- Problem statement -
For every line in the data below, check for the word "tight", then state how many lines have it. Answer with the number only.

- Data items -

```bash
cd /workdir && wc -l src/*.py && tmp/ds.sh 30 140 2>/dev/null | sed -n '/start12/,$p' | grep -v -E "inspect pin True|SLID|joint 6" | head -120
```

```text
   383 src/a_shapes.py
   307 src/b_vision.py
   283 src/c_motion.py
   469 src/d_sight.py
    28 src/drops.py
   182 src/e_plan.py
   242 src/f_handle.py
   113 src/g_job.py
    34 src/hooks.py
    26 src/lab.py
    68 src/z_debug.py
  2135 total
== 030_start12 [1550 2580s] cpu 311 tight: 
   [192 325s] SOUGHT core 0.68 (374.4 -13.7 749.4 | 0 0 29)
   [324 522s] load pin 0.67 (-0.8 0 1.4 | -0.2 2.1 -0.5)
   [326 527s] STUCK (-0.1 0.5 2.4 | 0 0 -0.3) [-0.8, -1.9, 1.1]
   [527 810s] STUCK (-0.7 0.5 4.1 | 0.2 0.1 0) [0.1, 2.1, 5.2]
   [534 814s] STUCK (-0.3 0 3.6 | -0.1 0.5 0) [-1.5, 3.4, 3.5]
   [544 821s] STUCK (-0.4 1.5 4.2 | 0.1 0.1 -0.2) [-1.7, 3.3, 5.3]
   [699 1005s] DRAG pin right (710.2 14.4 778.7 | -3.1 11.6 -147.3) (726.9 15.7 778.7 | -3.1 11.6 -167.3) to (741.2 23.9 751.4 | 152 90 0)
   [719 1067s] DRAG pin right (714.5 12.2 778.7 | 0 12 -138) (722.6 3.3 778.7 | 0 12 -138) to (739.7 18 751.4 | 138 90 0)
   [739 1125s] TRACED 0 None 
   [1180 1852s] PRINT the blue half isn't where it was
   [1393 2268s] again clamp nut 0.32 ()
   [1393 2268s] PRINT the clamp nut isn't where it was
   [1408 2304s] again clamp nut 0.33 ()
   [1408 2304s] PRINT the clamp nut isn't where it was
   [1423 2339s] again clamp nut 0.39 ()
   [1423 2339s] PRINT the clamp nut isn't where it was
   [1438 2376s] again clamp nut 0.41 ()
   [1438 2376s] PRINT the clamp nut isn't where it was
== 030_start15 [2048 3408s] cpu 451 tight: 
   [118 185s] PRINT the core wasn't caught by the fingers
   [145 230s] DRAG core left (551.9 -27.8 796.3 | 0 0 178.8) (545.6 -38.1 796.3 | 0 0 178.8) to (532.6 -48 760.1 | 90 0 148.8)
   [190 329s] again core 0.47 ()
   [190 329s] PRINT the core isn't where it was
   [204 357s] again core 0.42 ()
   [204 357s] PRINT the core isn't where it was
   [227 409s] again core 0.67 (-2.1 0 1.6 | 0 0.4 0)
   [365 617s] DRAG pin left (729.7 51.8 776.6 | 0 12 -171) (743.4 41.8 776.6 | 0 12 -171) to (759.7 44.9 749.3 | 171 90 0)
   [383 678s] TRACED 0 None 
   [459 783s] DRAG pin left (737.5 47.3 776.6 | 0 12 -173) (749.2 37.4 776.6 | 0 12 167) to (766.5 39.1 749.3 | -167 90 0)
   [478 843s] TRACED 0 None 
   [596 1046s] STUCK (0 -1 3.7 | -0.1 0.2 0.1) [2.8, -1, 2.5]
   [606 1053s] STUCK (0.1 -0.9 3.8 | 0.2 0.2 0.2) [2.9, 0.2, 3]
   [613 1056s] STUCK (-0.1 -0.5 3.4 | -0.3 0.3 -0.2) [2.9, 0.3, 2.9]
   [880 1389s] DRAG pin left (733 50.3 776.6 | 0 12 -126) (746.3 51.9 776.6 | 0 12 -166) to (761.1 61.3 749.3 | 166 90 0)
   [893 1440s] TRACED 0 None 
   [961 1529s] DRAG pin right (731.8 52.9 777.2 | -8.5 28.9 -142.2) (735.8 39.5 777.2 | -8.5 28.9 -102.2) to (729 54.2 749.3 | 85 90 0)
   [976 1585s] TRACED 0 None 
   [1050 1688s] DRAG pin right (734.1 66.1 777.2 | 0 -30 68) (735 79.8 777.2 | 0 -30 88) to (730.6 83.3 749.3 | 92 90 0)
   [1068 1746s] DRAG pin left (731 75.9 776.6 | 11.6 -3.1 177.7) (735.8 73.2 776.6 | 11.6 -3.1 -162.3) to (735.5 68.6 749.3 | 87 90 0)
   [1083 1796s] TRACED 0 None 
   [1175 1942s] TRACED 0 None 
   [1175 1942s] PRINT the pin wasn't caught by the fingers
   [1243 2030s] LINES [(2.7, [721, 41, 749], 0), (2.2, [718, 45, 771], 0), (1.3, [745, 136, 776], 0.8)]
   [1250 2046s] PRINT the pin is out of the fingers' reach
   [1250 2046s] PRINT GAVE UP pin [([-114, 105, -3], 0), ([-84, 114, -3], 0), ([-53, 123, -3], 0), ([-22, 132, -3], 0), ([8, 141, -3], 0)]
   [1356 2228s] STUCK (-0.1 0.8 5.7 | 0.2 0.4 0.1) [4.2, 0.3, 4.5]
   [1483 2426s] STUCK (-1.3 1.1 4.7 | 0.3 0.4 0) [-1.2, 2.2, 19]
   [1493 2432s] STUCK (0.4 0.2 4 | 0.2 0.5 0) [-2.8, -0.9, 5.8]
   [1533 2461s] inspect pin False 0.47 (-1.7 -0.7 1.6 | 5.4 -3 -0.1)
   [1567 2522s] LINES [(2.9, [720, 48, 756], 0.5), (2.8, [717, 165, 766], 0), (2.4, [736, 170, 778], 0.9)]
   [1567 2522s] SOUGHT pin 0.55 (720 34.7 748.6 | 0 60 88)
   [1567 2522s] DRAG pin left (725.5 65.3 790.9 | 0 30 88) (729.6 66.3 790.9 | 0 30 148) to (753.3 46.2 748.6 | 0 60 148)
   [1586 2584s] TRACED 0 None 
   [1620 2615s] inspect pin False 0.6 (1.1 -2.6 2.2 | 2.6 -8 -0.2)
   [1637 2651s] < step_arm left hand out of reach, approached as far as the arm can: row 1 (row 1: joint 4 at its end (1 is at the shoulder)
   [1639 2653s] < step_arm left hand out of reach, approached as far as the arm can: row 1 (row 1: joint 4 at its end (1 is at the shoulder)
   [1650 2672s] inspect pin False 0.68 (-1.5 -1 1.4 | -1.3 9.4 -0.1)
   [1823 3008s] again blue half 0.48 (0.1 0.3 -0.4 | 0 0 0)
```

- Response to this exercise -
2